Berkaitan dengan murtad ini, Narator membacakan Al-Quran surat Al Maidah ayat 54. “Wahai orang-orang yang beriman siapa saja di antara kalian yang murtad (keluar) dari agama kalian pasti Allah akan mendatangkan suatu kaum yang Dia cintai dan mereka pun mencintai Dia. Mereka bersikap lemah lembut kepada kaum mukmin dan bersikap keras terhadap kaum kafir.”
“Menurut Imam Ibnu Katsir Rohimahullah, melalui ayat ini Allah SWT menginformasikan tentang kekuasaannya yang agung bahwa siapa saja yang berpaling dari upaya menolong agama-Nya dan menegakkan syariat-Nya maka sesungguhnya Allah SWT pasti akan mengadakan penggantinya dengan orang yang lebih baik. Mereka lebih sungguh-sungguh dalam melindungi agamanya dan lebih lurus jalannya,” paparnya menjelaskan pendapat Imam Ibnu Katsir.

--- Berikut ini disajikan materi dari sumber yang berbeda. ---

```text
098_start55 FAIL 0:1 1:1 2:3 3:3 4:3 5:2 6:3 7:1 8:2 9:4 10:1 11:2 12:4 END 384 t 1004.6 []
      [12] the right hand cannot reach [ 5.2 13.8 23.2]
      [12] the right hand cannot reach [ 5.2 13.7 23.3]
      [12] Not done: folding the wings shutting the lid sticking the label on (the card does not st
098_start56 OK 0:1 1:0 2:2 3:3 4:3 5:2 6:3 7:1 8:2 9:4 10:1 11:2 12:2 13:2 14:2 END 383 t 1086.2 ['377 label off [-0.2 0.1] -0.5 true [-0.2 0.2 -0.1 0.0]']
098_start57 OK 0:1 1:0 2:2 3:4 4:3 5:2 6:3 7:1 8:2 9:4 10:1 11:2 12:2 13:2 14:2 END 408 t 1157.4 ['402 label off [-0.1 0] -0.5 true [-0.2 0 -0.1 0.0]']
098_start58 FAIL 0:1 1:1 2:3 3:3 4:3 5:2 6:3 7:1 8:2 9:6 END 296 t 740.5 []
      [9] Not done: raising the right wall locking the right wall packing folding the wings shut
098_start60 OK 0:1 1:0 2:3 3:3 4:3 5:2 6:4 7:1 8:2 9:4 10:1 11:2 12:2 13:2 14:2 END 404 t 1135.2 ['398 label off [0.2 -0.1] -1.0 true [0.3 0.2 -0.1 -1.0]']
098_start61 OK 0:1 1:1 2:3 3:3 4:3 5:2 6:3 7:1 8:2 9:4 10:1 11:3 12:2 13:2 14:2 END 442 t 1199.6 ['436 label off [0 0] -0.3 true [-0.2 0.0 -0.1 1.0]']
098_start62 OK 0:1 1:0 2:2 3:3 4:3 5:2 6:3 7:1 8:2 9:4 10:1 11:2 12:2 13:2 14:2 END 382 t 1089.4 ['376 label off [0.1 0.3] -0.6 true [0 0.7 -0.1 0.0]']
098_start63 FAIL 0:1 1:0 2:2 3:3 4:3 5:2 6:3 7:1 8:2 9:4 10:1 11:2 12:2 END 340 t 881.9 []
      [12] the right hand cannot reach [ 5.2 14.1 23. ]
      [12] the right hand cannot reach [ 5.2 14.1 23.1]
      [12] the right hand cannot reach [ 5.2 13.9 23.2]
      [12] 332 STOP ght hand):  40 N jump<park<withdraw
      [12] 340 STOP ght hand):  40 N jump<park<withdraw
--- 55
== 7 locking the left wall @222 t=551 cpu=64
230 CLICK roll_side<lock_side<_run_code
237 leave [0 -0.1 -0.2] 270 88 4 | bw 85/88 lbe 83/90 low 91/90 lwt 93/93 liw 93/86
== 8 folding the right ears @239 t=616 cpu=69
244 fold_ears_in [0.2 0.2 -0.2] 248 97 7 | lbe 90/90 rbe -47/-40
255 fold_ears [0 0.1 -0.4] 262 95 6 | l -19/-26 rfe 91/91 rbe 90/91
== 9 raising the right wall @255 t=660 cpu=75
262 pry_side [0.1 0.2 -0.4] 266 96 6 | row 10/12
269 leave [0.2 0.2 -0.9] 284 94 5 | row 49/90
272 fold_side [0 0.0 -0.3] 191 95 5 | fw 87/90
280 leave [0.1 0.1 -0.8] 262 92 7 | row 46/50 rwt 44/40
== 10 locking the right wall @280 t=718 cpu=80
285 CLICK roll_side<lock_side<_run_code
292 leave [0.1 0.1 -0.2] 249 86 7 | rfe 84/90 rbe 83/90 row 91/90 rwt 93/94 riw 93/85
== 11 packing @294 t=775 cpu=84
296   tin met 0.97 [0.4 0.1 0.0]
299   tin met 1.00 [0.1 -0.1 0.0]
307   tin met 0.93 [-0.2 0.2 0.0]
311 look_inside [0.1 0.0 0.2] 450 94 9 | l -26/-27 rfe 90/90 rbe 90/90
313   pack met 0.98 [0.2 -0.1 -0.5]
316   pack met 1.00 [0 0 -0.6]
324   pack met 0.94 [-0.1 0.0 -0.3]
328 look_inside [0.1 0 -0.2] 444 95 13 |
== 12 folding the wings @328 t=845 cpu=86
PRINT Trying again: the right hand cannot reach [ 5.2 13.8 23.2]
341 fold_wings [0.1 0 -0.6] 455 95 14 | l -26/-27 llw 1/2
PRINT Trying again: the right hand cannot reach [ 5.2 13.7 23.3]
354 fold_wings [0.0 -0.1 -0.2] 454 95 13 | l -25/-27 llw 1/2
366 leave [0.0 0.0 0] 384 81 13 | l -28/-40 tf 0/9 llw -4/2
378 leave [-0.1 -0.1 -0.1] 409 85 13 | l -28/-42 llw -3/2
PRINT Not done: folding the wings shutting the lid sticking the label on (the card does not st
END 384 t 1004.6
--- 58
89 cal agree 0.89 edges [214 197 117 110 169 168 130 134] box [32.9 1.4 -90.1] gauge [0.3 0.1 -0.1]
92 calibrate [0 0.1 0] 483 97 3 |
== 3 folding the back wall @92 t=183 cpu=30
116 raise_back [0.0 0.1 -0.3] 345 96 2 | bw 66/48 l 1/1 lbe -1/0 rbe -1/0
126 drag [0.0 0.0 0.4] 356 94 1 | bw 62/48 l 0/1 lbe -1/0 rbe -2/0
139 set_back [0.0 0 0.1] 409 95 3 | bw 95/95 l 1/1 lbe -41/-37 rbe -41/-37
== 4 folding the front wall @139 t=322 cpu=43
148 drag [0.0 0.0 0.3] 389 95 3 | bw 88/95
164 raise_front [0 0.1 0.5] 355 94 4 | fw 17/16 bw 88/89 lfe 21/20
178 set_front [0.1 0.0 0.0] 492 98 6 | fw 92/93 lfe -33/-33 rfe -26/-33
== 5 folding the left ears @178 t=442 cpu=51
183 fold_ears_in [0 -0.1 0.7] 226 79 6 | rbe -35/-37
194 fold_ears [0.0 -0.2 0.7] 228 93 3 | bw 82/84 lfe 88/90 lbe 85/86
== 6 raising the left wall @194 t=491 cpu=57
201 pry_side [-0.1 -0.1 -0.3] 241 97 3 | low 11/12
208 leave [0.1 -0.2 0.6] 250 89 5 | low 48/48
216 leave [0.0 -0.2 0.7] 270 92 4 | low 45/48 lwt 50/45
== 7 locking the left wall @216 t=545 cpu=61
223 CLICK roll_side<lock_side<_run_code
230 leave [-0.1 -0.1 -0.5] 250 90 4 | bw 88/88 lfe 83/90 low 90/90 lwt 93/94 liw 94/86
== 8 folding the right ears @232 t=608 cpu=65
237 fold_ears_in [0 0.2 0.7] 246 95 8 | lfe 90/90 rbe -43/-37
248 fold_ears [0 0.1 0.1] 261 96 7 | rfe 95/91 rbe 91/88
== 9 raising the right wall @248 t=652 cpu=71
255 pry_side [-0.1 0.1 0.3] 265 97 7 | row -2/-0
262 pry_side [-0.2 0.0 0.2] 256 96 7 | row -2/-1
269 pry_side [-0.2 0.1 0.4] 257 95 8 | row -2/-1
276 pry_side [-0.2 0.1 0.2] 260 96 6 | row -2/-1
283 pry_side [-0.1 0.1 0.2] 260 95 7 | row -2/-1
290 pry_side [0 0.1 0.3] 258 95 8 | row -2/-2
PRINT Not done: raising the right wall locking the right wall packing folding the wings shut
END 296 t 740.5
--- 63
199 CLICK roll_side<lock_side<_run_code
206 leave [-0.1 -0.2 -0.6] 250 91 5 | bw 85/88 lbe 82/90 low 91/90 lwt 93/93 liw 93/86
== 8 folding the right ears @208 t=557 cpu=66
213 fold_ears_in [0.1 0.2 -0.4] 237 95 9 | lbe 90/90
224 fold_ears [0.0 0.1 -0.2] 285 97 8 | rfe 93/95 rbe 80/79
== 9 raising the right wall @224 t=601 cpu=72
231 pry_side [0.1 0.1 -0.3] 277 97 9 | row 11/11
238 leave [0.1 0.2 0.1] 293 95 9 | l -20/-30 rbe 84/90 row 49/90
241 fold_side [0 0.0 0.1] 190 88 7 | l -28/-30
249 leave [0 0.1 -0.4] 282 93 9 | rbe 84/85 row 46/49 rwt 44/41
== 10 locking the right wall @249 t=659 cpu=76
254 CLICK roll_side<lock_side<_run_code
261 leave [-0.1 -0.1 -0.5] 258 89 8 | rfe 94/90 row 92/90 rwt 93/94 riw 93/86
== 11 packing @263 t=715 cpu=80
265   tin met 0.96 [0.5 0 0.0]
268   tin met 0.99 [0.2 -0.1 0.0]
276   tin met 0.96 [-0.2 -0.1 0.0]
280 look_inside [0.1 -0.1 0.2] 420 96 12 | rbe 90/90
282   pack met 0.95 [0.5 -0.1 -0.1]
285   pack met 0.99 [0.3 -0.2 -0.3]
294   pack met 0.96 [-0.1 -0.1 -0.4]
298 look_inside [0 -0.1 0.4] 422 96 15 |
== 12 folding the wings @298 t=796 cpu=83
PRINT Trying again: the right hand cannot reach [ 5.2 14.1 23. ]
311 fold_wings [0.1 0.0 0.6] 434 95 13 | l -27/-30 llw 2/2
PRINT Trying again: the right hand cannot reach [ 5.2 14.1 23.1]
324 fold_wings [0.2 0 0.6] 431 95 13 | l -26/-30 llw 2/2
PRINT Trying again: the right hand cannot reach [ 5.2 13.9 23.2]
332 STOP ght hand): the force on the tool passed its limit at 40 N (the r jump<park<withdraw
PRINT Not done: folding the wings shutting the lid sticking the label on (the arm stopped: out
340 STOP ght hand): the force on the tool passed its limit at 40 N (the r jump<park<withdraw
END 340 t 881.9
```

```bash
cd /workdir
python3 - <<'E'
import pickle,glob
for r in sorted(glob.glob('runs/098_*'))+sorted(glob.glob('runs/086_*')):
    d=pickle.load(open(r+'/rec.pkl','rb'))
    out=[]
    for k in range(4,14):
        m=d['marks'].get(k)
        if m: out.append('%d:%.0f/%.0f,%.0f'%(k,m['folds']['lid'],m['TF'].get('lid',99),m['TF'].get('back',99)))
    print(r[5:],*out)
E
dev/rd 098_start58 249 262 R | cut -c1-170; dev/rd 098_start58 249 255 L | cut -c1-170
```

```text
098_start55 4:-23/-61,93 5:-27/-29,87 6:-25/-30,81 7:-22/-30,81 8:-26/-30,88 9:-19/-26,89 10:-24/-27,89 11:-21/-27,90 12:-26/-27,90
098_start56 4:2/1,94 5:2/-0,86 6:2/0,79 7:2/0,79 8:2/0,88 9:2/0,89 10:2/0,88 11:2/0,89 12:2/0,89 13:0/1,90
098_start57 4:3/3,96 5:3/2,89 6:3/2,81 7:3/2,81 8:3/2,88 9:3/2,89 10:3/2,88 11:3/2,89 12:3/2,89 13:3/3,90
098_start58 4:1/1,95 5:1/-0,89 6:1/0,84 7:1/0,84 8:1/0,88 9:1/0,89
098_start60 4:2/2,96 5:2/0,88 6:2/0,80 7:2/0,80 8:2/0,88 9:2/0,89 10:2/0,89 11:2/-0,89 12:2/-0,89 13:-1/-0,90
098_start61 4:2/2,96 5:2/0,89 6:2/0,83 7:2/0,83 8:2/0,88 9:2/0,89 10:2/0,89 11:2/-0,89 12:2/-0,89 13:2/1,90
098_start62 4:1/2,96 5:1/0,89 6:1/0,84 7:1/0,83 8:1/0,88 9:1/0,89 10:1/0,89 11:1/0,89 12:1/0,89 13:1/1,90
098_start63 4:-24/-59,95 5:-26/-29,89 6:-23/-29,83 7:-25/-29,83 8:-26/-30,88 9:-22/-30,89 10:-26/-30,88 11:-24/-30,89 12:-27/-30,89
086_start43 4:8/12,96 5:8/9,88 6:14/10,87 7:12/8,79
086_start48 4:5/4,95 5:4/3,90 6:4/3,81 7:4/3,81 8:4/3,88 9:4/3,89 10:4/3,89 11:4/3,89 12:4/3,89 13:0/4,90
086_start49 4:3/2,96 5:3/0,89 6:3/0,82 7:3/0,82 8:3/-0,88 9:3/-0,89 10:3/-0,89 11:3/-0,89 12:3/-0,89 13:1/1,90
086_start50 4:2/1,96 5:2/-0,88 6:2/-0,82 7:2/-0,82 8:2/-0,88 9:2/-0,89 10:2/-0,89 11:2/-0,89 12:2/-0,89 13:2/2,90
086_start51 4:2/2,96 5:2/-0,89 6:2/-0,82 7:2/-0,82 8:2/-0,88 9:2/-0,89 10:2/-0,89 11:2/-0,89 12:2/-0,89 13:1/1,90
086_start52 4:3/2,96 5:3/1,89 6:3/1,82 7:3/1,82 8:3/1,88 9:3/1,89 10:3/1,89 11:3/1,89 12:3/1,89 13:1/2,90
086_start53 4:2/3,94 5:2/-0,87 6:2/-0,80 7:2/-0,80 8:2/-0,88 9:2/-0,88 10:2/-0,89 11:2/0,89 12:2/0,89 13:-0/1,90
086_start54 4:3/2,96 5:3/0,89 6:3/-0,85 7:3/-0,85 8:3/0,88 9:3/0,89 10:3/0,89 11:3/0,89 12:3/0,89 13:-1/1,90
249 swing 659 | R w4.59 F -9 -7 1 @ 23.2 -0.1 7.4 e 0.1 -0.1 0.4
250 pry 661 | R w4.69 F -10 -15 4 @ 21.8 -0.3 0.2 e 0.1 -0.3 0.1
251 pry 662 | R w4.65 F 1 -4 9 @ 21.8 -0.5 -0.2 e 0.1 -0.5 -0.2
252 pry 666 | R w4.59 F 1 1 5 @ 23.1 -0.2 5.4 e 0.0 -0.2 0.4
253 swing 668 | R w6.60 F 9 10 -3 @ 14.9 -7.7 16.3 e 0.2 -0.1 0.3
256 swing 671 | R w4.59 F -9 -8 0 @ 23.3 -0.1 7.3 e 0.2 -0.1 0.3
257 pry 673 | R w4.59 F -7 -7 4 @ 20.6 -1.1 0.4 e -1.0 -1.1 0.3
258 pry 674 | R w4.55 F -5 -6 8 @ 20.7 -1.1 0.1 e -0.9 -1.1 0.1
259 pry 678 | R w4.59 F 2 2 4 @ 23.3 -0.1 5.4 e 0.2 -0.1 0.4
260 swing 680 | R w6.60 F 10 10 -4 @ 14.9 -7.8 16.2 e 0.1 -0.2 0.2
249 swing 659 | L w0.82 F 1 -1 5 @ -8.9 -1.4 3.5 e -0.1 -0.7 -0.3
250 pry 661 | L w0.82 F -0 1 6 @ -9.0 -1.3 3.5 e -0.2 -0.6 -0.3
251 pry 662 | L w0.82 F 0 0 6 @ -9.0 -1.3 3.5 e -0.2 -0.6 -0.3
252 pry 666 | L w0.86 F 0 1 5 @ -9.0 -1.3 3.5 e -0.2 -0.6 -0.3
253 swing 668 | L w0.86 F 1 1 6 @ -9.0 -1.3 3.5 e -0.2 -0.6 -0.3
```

Imam Syafi'i dalam kitabnya Al Um lanjutnya, menjelaskan bahwa seseorang yang berpindah dari kesyirikan menuju keimanan lalu dia berpindah lagi dari keimanan menuju kesyirikan maka jika orang itu sudah dewasa baik laki-laki maupun perempuan dia diminta bertobat. Jika dia bertobat, tobatnya itu diterima. Sebaliknya jika dia enggan bertobat maka dia harus dihukum mati.
Hukuman mati atas orang murtad juga ditegaskan di dalam sabda Nabi SAW dalam hadis riwayat Imam Bukhari dan An-Nasa’i. “Siapa saja yang mengganti agamanya atau murtad dari Islam bunuhlah dia.”
Dari dalil ini lanjutnya, jelas bahwa hukuman mati atas orang murtad adalah hukuman yang dituntun oleh Islam.
“Namun demikian hukuman mati atas orang murtad harus dilakukan oleh penguasa kaum muslimin yakni Imam (Khalifah) dengan beberapa ketentuan antara lain, pertama, penetapan hukuman mati atas orang murtad hanya bisa diputuskan oleh pengadilan syariat,” jelasnya.
Kedua harus ada penundaan hukuman jika pelaku murtad ada harapan untuk kembali ke pangkuan Islam. “Imam Ats -Tsauri berpendapat ditunda hukumannya jika ada harapan pelaku murtad mau bertobat. (Ibnu Taimiyah As-Sharim al-Maslul, halaman 328).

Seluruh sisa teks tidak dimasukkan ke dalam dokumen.